In a move that promises to shake up Japan's entrenched financial system, three large Japanese banks confirmed early today that they have agreed on an alliance that would create the world's largest banking group.
Analysts said the combination of two commercial banks--Dai-Ichi Kangyo Bank and Fuji Bank--plus the Industrial Bank of Japan, a long-term-credit bank, could pave the way for a host of other bank mergers and serve as a model for corporate consolidation.
The decision to take such a bold step after years of industry paralysis reflects just how pressed Japan's banking industry is after a "lost decade" of festering bad loans, the recent onslaught of foreign competition and the prospect of further deregulation.
"They've been standing on a cliff," said Tetsuo Fujita, a senior economist at Japan Research Institute.
The financial industry's lead in cutting jobs in the last year has been followed by corporations, and this deal sends a strong signal in Japan that mergers across keiretsu lines are now acceptable.
Keiretsu are powerful Japanese corporate groups, with globally recognized names such as Mitsubishi and Sumitomo, that have traditionally showed an almost tribal distrust of one another.

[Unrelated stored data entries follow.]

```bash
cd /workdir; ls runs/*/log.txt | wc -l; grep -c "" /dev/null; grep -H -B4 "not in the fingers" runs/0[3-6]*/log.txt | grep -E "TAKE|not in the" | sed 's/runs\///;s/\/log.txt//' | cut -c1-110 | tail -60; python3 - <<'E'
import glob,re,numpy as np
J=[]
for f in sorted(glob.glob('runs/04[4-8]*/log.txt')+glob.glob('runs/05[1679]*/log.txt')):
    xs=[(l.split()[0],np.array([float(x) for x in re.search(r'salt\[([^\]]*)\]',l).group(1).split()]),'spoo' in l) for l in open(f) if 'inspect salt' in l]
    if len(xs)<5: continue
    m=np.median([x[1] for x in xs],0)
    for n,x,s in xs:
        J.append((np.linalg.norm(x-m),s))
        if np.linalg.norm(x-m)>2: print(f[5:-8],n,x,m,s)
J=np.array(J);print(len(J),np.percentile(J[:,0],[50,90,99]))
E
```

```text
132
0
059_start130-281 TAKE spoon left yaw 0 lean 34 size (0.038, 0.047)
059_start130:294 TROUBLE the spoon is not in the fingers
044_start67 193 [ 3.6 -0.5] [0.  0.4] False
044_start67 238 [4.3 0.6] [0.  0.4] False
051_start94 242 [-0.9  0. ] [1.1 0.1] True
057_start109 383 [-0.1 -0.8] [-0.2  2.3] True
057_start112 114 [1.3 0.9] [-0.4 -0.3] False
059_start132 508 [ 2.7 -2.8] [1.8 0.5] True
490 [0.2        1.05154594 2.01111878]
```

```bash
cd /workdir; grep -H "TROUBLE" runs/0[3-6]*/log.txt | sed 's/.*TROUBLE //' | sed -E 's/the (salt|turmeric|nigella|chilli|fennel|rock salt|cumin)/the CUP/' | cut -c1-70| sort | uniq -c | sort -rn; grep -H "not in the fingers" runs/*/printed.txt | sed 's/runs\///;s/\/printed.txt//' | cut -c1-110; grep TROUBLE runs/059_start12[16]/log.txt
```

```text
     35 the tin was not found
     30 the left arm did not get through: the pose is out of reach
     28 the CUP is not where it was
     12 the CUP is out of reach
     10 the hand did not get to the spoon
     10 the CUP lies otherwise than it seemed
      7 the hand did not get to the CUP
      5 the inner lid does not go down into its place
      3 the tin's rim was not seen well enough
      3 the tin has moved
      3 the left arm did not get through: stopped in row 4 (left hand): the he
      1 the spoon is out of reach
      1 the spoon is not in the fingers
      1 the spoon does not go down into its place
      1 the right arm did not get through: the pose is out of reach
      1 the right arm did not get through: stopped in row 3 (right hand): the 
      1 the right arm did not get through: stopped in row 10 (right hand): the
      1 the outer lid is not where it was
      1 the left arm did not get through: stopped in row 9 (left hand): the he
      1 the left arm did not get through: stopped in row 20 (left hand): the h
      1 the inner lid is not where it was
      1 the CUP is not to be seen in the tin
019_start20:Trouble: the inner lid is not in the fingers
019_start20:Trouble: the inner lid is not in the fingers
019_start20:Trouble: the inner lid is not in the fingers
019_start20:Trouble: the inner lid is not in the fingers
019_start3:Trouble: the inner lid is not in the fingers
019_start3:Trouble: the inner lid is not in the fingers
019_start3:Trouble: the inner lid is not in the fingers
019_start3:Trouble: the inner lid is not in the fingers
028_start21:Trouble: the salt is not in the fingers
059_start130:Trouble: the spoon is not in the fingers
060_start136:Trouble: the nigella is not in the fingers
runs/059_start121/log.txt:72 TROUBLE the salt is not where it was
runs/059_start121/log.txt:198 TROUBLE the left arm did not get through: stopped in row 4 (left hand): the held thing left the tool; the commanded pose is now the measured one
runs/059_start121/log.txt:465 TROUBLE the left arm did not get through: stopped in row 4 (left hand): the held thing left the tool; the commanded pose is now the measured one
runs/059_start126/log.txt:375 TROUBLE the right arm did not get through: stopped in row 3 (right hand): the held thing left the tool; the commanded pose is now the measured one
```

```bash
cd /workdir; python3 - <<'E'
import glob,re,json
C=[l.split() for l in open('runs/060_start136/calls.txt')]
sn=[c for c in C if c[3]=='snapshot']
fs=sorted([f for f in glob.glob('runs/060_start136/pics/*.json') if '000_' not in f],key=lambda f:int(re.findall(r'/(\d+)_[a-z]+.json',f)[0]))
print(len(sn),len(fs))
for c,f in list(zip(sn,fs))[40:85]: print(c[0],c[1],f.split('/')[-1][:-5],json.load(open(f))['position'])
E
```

The stocks of all three banks shot up more than 11% on the news.
As outlined by analysts and Japanese media reports, the three banks would form a joint holding company Oct. 1, 2000. At $1.2 trillion, their combined assets would be larger than Germany's Deutsche Bank at $735.3 billion and Bank of Tokyo-Mitsubishi at $652 billion and make them the world's largest.
Analysts add, however, that cost-cutting and consolidation remain a huge challenge for the group, and assets would probably fall to about $900 billion in the next five years, assuming the deal goes through.
"To be successful, we'll have to see downsizing the likes of which Japanese banks have never seen," said Brian Waterhouse, banking analyst with HSBC Securities.
Fuji Bank has been the subject of insolvency rumors, while DKB has branches in all 47 Japanese prefectures but has lacked a clear focus, analysts said. And IBJ is quickly seeing the disappearance of its raison d'etre as Japanese financial markets develop and obviate its traditional corporate funding role.
Together, the three second-tier players would complement one another's strengths and build economies of scale, analysts said. "It's a nice fit," said Robert Zielinski, head of Asian bank research at Lehman Bros. Japan.
In the current environment, Japanese banks are not able to grow their assets, so focus shifts to cost-cutting, better technology and efficiency. The injection of $60 billion in public funds in March finally allowed the industry to start thinking about a survival strategy.
Another impetus for the move is the entry of huge numbers of foreign fund management companies seeking access to $11 trillion in personal savings sitting in low-interest Japanese postal savings accounts. Some Japanese bankers say foreign financial institutions are a decade ahead in offering new products, using sophisticated risk technology and operating in a global environment.
The three banks have various securities operations that, if combined, would create Japan's fourth-largest securities company. But putting together the various pieces remains a huge task.
The game plan now calls for a three-year period to consolidate operations and streamline staff. But analysts say that may be too long, given the pace of change. "These three banks will have to step it up," said Katsuhito Sasajima, banking analyst with Warburg Dillon Read.
Some predict the world will eventually see 10 mega-banks. Europe and the U.S. have been far more aggressive about consolidation up until now, with Deutsche's acquisition of Banker Trust and the merger of Citibank and Travelers Group.
IBJ has 4,752 employees and 27 branches, DKB has 16,090 workers and 334 branches and Fuji has 13,976 employees and 284 branches. The combined group is expected to cut at least 6,000 employees and about 150 branches.
Substantial cuts are far more difficult in Japan with its tradition of lifetime employment. "Slash-and-burn techniques can't be applied here," said HSBC's Waterhouse.
Whether this signals the eventual return of a strong Japan on the global banking scene remains to be seen--and at any rate will be several years away. But analysts said that after years of inaction in the face of mounting problems, as the industry slowly wrote down about $480 billion in non-performing loans, this merger would be an important step in the right direction.
Etsuko Kawase in The Times' Tokyo bureau contributed to this report.